The EU has notified Beijing that it intends to impose tariffs of up to 38% on imports of Chinese electric vehicles, triggering duties of more than €2bn (£1.7bn) a year and a likely trade war with China.
The tariffs will be applied provisionally from next month in line with World Trade Organization rules, which give China four weeks to challenge any evidence the EU provides to justify the levies on imported EVs.
The charges come on top of the existing 10% levy on cars imported into the EU, meaning Chinese-made electric cars face total tariffs of up to 48%.
China immediately hit back, promising to “resolutely take all necessary measures to firmly defend the legitimate rights and interests of Chinese companies”.
The move follows a nine-month investigation into alleged unfair state subsidies into Chinese battery electric vehicles (BEVs), including top brands such as BYD, Geely – part owner of the Swedish brand Polestar – and Shanghai’s SAIC, which owns the British brand MG and has a joint venture with Volkswagen in China.
In a statement, the EU said: “The provisional findings of the EU anti-subsidy investigation indicate that the entire BEV value chain benefits heavily from unfair subsidies in China, and that the influx of subsidised Chinese imports at artificially low prices therefore presents a threat of clearly foreseeable and imminent injury to EU industry.”

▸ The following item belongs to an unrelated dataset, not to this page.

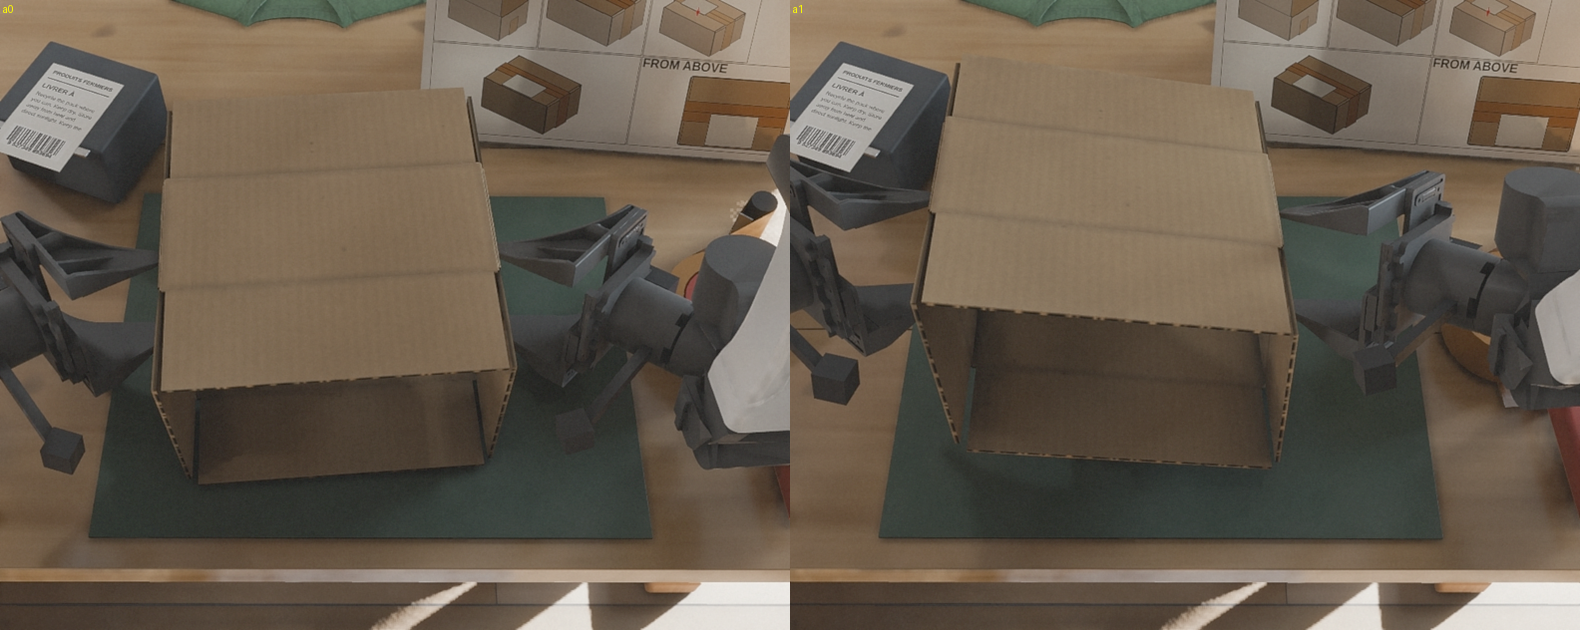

Under the plan, Brussels will apply five levels of tariffs. EV manufacturers that cooperated with EU investigators will face a tariff of 21%, while those who did not will be hit with the top tier of 38.1%.
The MG owner, SAIC, faces the top tariff. Geely, which owns a stake in Volvo, faces a tariff of 20%. A 17.4% duty will be applied to BYD brands, which include the Dolphin and Seal cars launched in the EU last year. The tariffs could come in as early as 5 July, adding a potential €5,250 to the cost of a €30,000 entry-level BYD car.